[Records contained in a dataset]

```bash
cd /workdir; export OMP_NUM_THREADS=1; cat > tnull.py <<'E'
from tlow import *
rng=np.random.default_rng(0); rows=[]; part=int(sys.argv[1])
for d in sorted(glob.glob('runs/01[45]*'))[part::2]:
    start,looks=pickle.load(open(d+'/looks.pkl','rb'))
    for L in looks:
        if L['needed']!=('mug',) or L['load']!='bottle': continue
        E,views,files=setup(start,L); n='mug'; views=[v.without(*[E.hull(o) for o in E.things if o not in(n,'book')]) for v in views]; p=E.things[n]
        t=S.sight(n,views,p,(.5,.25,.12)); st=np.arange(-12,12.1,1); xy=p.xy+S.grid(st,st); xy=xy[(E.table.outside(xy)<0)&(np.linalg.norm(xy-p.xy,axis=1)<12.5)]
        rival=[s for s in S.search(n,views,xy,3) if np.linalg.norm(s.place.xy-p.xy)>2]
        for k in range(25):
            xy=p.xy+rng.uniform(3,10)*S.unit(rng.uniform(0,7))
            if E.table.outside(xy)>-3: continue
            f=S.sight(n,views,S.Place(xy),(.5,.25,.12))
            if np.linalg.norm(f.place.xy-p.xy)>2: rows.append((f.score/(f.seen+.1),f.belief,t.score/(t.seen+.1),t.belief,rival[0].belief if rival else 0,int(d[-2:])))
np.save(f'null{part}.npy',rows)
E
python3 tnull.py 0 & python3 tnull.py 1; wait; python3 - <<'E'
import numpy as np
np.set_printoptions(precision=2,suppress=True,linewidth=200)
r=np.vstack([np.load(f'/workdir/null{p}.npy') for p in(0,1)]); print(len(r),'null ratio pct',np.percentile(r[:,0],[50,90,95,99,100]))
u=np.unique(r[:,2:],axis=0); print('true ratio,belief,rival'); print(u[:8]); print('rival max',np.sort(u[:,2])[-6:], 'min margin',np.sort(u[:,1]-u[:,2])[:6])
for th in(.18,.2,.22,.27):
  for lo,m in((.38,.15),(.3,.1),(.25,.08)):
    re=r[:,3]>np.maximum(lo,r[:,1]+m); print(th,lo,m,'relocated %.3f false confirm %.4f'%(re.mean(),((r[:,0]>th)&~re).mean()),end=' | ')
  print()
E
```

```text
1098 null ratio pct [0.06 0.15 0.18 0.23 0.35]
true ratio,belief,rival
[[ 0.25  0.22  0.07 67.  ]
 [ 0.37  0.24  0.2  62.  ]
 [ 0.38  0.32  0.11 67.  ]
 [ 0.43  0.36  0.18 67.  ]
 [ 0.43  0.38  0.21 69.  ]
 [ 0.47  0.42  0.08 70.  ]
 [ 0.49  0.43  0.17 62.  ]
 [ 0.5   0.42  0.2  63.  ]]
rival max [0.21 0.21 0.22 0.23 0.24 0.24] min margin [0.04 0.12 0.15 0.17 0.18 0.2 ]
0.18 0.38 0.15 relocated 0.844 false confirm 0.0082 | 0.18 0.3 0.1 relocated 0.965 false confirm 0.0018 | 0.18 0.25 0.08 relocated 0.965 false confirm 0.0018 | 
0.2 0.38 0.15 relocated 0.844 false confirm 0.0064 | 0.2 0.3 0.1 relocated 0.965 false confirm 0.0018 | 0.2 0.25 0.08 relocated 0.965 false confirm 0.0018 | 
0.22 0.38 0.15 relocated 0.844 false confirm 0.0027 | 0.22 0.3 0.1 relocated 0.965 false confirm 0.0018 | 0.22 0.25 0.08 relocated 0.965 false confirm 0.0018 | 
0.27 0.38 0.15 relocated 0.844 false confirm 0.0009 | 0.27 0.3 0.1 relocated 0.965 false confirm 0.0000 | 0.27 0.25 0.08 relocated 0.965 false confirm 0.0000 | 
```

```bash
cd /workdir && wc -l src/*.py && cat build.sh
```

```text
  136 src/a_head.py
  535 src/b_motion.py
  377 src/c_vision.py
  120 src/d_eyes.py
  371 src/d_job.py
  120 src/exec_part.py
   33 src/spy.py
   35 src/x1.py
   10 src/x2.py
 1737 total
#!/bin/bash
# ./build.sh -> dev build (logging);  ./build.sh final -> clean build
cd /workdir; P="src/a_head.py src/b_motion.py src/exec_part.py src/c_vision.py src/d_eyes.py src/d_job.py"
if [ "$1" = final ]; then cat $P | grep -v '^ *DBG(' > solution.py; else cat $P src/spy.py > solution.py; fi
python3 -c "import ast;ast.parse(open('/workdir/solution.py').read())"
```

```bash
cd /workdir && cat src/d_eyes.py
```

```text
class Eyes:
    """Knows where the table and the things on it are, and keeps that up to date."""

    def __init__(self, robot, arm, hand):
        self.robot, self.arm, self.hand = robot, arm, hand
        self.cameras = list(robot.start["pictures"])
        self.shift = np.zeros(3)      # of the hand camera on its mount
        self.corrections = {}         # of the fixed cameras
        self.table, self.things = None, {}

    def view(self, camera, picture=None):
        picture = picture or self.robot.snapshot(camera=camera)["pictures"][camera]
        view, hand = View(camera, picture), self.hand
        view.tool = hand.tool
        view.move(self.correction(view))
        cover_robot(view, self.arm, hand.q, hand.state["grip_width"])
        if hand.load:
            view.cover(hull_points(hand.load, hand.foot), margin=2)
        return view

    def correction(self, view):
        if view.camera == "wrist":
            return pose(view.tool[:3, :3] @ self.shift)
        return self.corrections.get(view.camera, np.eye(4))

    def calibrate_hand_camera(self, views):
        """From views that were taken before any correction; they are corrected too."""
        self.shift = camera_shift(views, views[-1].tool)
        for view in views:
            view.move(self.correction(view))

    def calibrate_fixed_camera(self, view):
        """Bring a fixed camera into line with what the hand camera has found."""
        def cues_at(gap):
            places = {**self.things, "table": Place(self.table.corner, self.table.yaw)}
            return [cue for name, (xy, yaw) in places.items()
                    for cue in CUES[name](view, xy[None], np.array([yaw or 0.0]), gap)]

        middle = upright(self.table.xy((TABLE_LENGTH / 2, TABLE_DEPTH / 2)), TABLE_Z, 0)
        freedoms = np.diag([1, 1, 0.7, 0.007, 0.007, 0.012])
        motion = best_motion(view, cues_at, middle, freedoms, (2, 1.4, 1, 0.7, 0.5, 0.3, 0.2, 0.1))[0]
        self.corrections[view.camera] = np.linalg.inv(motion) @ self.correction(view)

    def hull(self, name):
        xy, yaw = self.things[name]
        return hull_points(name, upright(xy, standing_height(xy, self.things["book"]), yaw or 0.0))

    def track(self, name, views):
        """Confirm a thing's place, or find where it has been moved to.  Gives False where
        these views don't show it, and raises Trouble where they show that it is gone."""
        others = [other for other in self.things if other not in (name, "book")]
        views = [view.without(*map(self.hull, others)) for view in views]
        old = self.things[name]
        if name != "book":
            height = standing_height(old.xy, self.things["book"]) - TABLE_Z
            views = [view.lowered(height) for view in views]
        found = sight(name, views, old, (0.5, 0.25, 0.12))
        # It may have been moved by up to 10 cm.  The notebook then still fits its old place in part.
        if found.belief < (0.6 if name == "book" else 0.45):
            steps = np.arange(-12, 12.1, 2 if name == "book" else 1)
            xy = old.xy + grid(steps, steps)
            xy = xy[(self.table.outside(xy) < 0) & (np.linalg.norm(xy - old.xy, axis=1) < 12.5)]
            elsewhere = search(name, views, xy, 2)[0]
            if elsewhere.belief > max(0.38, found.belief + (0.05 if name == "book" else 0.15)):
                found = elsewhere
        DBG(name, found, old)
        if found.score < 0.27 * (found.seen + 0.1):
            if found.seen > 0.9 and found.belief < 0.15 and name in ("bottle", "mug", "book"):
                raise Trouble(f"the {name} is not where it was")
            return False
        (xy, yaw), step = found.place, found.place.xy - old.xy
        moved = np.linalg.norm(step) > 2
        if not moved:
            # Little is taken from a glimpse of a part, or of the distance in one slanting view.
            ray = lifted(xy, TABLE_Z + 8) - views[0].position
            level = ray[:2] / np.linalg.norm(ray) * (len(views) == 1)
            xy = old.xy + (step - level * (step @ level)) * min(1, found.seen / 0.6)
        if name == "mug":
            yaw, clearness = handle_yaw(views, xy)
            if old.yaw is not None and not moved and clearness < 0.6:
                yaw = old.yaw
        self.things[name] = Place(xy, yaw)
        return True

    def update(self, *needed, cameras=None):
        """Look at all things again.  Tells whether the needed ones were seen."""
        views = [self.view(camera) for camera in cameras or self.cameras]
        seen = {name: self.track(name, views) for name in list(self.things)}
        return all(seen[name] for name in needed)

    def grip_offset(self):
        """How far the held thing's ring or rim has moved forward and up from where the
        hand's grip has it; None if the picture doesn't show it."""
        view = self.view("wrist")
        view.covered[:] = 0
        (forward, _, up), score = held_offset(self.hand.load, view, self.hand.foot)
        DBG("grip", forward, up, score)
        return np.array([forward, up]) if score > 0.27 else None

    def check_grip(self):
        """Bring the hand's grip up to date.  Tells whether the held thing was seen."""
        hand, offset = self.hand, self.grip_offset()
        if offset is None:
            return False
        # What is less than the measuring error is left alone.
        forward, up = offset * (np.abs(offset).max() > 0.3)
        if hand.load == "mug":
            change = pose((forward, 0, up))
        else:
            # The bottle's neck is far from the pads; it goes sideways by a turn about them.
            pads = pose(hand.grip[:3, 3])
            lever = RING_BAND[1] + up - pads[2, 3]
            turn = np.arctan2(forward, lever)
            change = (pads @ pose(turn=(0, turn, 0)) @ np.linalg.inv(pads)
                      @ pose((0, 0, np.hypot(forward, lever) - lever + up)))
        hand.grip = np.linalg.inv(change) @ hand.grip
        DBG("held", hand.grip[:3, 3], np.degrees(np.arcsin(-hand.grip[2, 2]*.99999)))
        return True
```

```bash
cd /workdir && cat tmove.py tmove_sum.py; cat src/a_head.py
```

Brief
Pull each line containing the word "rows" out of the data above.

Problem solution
rng=np.random.default_rng(0); rows=[]; part=int(sys.argv[1])
            if np.linalg.norm(f.place.xy-p.xy)>2: rows.append((f.score/(f.seen+.1),f.belief,t.score/(t.seen+.1),t.belief,rival[0].belief if rival else 0,int(d[-2:])))
np.save(f'null{part}.npy',rows)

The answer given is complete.